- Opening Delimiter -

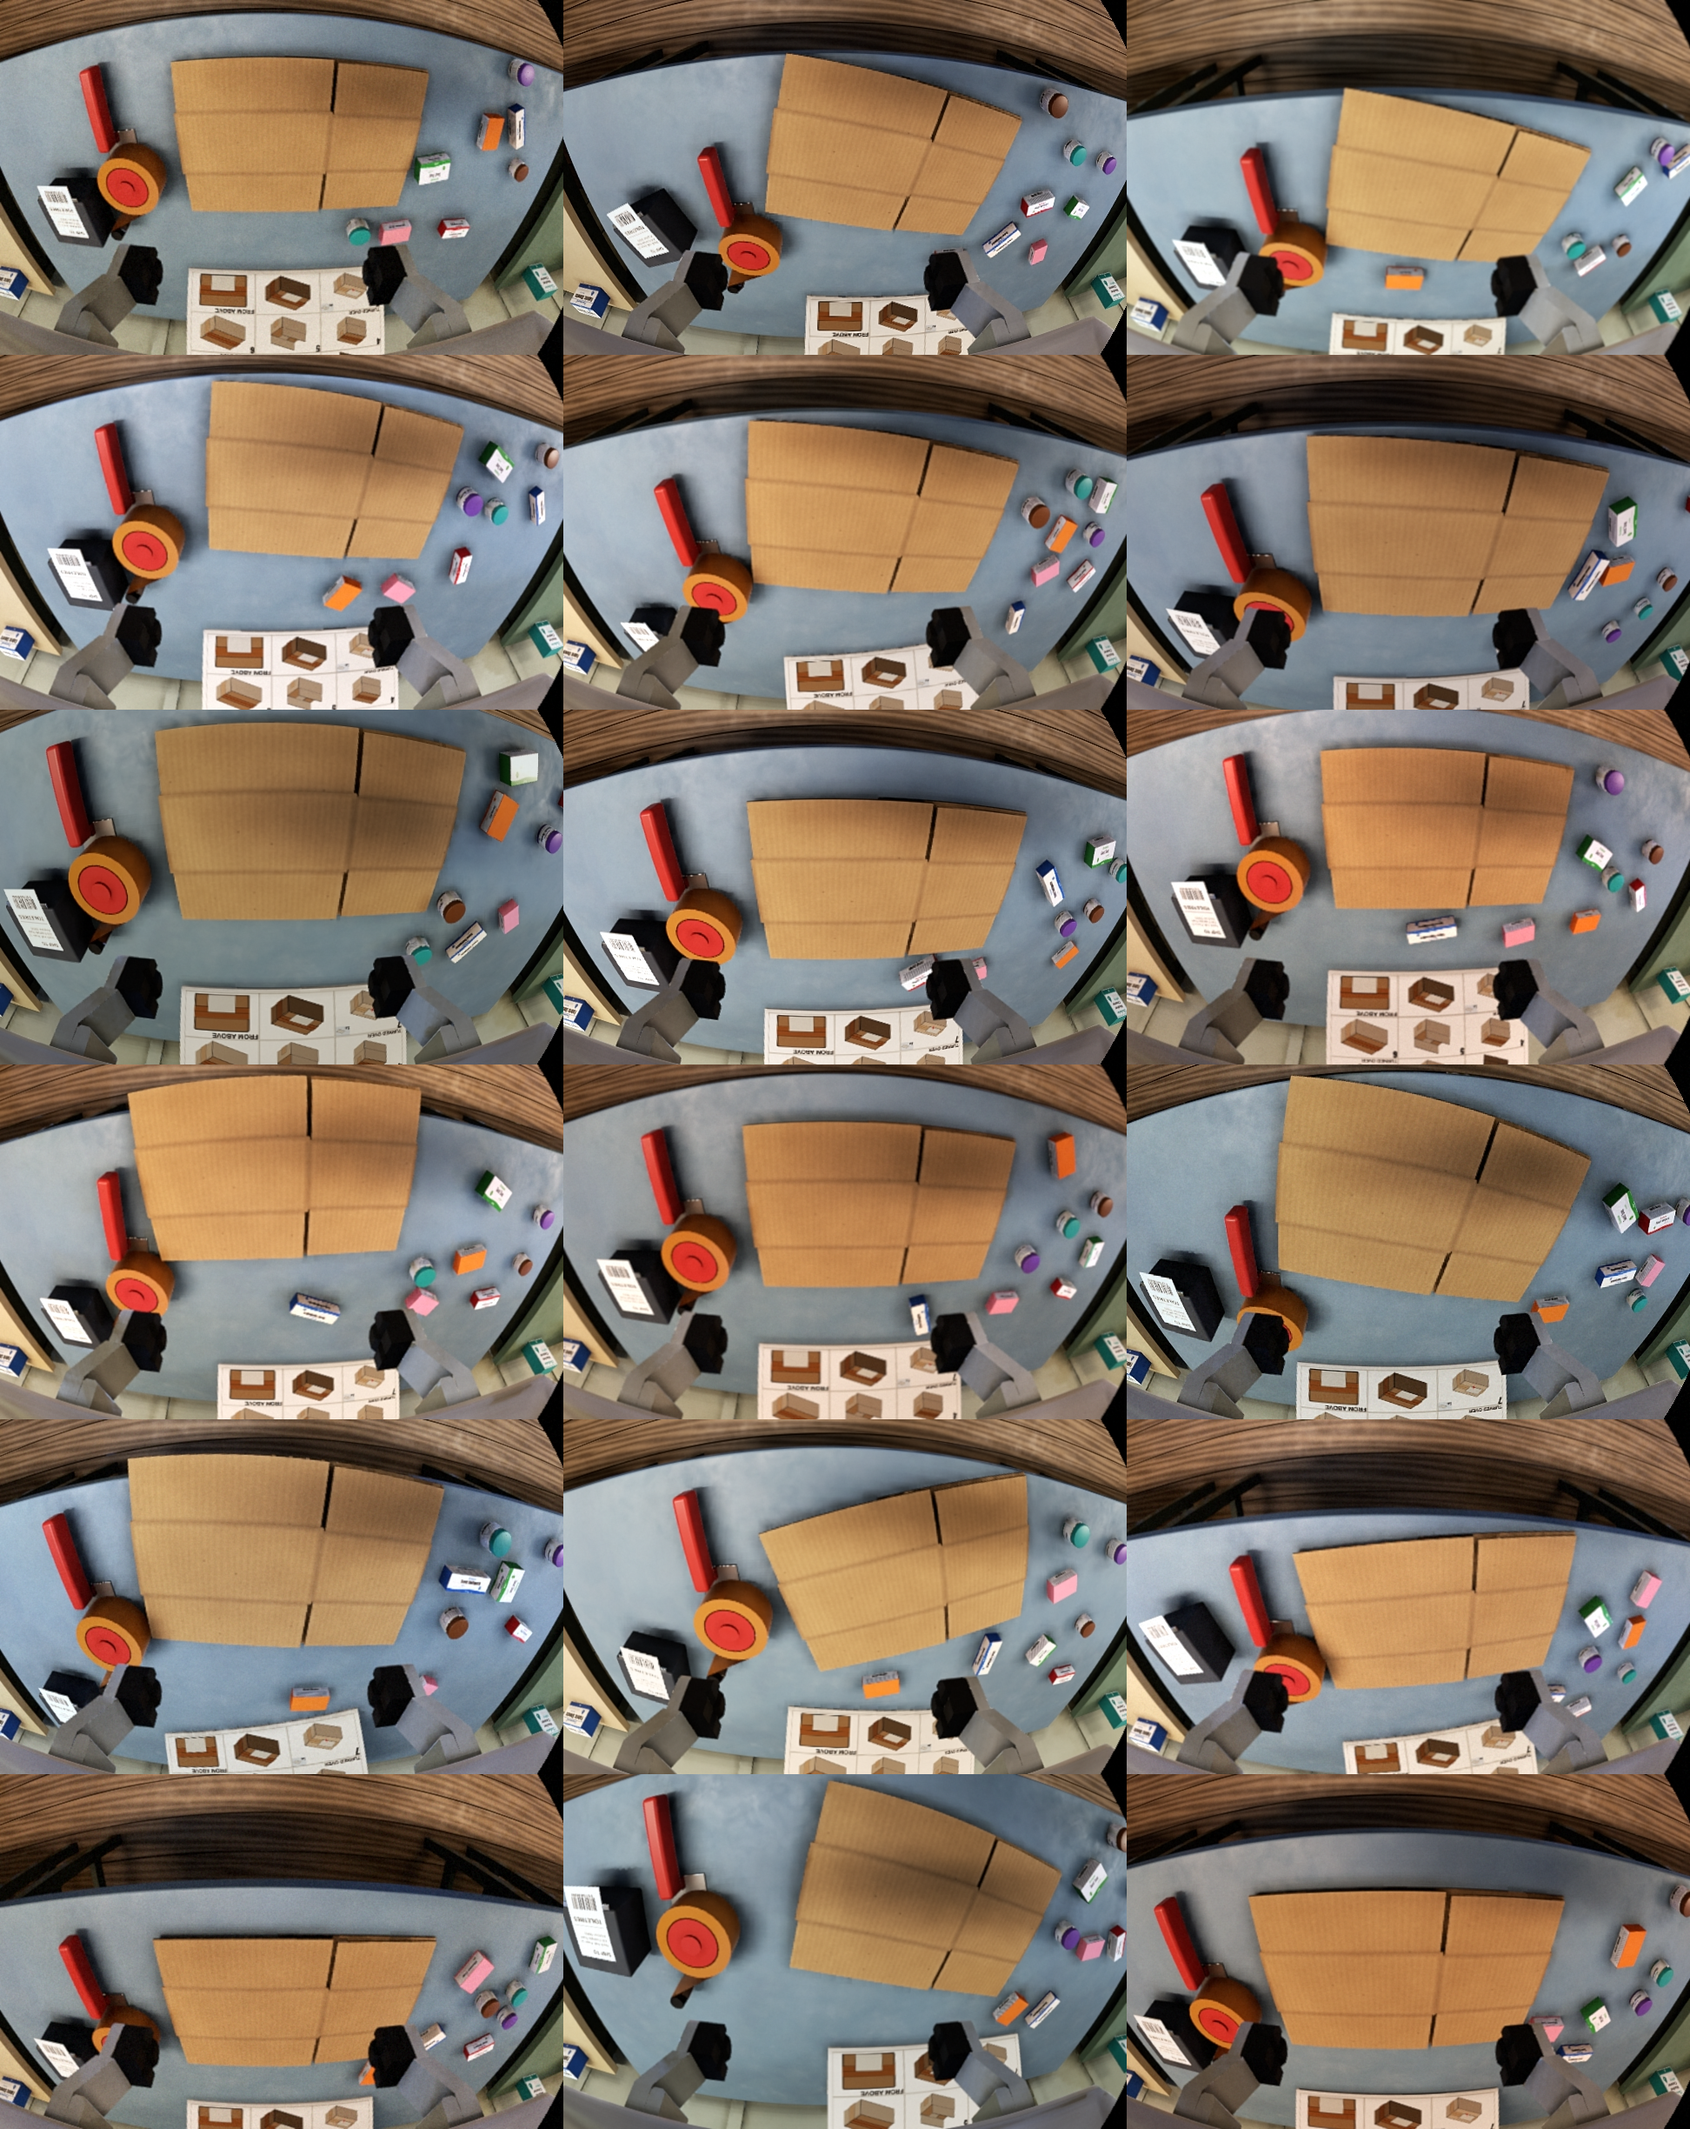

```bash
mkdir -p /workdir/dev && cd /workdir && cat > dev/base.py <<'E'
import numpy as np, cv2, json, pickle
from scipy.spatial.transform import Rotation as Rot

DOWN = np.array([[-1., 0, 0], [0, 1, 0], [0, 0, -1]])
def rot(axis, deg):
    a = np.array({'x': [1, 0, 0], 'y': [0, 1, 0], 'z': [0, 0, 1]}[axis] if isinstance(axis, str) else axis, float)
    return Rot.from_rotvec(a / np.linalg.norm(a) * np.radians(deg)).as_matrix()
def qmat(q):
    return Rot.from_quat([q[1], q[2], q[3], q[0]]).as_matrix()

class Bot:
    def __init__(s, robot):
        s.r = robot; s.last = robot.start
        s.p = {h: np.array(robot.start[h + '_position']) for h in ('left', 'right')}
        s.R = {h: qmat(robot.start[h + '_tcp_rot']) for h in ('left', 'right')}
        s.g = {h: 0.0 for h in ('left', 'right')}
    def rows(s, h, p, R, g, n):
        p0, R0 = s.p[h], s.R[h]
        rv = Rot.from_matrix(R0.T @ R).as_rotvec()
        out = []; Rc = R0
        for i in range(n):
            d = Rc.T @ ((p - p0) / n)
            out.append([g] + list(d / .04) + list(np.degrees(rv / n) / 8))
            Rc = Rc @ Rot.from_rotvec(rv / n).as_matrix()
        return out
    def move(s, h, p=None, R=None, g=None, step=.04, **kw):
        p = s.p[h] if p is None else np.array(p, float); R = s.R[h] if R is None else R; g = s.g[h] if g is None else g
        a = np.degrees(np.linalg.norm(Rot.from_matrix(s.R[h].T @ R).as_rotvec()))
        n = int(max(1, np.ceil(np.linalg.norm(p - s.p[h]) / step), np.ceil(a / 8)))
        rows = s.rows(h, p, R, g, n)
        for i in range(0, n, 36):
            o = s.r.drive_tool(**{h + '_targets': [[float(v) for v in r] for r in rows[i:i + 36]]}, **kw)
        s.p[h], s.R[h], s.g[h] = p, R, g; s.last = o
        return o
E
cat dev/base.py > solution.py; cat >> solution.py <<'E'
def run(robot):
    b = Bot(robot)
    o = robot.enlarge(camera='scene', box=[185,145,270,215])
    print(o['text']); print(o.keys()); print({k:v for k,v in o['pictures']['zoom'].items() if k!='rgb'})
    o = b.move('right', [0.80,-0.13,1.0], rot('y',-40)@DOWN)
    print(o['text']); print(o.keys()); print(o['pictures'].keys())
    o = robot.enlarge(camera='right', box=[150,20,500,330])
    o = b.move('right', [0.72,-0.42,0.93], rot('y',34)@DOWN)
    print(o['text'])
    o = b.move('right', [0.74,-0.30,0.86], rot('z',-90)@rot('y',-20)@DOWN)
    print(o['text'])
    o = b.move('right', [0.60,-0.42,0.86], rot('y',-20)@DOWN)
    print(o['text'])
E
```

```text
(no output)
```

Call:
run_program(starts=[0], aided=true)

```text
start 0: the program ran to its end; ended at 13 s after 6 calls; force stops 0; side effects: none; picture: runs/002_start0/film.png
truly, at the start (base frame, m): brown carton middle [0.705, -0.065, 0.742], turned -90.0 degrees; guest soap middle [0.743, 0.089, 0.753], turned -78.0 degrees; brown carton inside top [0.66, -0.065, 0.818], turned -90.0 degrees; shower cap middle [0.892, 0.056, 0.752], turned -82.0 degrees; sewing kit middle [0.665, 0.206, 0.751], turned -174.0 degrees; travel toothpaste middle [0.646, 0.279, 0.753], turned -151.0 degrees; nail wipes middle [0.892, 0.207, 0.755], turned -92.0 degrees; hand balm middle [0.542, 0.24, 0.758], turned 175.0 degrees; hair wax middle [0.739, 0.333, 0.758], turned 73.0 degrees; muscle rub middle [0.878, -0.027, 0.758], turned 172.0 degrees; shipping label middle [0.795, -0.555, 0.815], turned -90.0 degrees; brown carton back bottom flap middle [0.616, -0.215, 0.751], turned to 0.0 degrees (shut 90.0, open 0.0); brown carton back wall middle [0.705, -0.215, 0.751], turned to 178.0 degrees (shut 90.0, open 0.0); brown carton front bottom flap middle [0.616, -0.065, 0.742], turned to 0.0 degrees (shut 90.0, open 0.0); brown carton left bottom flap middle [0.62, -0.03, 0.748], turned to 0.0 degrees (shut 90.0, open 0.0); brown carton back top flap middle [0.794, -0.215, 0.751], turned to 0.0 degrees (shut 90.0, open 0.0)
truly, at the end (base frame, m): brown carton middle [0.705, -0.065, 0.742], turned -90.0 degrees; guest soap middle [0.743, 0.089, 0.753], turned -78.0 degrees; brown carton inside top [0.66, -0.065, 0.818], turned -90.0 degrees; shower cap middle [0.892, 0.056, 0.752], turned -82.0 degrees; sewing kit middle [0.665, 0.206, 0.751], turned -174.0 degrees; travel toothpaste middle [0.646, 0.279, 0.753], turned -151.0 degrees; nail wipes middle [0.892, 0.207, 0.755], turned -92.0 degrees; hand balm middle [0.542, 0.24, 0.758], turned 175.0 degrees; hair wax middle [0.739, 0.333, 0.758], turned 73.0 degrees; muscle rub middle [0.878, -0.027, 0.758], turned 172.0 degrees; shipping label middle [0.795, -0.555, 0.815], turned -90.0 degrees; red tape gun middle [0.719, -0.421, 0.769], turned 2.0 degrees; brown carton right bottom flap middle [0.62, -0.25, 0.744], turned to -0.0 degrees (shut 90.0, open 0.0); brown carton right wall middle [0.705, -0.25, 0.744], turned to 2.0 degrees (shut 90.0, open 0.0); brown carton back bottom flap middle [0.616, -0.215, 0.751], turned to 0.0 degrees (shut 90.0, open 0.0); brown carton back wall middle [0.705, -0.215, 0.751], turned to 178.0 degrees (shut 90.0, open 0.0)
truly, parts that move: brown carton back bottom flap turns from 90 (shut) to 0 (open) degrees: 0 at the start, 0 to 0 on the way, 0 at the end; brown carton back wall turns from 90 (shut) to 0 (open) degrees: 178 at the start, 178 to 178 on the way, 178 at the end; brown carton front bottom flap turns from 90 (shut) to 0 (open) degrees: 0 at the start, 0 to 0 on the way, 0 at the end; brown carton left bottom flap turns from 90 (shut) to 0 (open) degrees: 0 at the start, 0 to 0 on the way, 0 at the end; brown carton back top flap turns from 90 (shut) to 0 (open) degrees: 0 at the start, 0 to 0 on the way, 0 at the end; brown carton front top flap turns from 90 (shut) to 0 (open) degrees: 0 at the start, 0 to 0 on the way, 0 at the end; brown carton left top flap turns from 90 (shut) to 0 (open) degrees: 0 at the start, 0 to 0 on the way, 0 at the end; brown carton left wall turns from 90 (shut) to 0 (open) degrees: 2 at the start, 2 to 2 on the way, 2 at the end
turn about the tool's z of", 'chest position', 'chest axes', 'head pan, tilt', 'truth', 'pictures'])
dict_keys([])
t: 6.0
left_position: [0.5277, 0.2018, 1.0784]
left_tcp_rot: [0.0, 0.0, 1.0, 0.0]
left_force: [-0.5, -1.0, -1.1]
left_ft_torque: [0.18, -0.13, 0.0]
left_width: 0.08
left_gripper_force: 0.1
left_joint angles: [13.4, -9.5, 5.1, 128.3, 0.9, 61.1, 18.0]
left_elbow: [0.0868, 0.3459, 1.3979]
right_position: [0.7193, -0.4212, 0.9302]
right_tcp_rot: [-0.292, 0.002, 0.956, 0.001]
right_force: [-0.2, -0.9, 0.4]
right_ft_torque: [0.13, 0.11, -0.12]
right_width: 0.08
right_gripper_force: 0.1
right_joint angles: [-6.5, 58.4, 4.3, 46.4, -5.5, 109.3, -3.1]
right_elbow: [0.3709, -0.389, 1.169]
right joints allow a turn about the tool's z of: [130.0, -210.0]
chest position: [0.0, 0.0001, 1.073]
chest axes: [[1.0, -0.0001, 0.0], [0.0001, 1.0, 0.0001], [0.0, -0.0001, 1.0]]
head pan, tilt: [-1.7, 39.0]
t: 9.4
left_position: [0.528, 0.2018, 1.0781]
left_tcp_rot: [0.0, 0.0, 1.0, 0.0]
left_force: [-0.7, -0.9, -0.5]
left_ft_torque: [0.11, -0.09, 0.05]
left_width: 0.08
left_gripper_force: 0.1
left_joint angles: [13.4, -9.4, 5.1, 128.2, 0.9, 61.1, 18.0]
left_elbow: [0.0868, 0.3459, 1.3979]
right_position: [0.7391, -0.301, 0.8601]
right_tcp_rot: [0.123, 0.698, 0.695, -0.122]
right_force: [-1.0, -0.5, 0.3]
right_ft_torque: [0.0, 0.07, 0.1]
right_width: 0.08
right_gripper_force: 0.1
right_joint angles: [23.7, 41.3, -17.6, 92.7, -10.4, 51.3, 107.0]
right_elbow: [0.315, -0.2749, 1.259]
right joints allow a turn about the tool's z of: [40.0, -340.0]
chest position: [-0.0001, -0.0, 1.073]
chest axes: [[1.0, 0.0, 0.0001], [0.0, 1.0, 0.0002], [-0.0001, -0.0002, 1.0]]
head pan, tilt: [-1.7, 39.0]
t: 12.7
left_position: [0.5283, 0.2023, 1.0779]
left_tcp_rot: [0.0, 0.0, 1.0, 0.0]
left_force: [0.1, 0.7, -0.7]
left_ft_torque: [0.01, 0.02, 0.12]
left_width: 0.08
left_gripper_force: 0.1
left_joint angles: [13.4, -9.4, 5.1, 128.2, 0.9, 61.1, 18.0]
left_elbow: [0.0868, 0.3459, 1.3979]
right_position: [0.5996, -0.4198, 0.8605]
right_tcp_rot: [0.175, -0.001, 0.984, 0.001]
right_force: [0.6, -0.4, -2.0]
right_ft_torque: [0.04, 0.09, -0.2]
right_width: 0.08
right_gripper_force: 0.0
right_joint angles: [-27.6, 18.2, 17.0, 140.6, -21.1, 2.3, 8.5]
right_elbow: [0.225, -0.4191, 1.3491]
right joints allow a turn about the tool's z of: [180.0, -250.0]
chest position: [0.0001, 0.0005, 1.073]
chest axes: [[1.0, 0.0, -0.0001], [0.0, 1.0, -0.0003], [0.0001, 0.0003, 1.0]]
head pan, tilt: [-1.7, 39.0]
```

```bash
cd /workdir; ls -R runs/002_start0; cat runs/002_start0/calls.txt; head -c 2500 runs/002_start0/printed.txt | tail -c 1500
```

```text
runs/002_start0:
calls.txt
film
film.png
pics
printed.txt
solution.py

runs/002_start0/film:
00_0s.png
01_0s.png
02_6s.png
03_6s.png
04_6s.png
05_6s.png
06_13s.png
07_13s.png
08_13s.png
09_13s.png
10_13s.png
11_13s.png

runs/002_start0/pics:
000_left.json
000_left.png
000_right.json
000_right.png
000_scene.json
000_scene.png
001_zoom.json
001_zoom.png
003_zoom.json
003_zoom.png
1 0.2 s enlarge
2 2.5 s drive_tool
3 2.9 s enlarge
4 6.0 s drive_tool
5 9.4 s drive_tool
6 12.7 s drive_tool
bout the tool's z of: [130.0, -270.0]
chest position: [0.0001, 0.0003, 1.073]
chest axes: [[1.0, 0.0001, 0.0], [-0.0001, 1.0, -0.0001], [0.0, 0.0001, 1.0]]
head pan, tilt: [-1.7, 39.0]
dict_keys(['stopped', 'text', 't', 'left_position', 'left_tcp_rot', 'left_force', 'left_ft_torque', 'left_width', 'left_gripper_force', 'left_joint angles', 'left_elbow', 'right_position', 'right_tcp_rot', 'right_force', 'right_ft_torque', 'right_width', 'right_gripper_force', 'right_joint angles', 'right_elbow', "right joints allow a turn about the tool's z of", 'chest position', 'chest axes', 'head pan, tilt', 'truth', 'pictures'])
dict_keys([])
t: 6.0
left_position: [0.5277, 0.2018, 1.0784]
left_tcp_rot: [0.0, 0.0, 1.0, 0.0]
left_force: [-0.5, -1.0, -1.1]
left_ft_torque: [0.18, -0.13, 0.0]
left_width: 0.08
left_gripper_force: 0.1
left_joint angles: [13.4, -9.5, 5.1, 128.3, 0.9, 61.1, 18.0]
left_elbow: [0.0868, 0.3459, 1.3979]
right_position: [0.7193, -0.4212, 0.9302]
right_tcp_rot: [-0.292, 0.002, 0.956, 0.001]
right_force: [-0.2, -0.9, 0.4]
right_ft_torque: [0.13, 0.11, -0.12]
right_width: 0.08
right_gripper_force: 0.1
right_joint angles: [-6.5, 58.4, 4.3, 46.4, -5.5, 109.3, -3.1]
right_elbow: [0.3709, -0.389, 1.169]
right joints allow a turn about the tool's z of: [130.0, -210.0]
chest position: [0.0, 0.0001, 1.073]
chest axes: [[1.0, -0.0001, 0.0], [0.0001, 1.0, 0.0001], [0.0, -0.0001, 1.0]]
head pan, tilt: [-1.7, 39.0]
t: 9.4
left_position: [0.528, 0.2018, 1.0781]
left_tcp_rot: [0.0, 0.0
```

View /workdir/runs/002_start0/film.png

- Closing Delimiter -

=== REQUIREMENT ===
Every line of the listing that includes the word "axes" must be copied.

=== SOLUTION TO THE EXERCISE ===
turn about the tool's z of", 'chest position', 'chest axes', 'head pan, tilt', 'truth', 'pictures'])
chest axes: [[1.0, -0.0001, 0.0], [0.0001, 1.0, 0.0001], [0.0, -0.0001, 1.0]]
chest axes: [[1.0, 0.0, 0.0001], [0.0, 1.0, 0.0002], [-0.0001, -0.0002, 1.0]]
chest axes: [[1.0, 0.0, -0.0001], [0.0, 1.0, -0.0003], [0.0001, 0.0003, 1.0]]
chest axes: [[1.0, 0.0001, 0.0], [-0.0001, 1.0, -0.0001], [0.0, 0.0001, 1.0]]
dict_keys(['stopped', 'text', 't', 'left_position', 'left_tcp_rot', 'left_force', 'left_ft_torque', 'left_width', 'left_gripper_force', 'left_joint angles', 'left_elbow', 'right_position', 'right_tcp_rot', 'right_force', 'right_ft_torque', 'right_width', 'right_gripper_force', 'right_joint angles', 'right_elbow', "right joints allow a turn about the tool's z of", 'chest position', 'chest axes', 'head pan, tilt', 'truth', 'pictures'])
chest axes: [[1.0, -0.0001, 0.0], [0.0001, 1.0, 0.0001], [0.0, -0.0001, 1.0]]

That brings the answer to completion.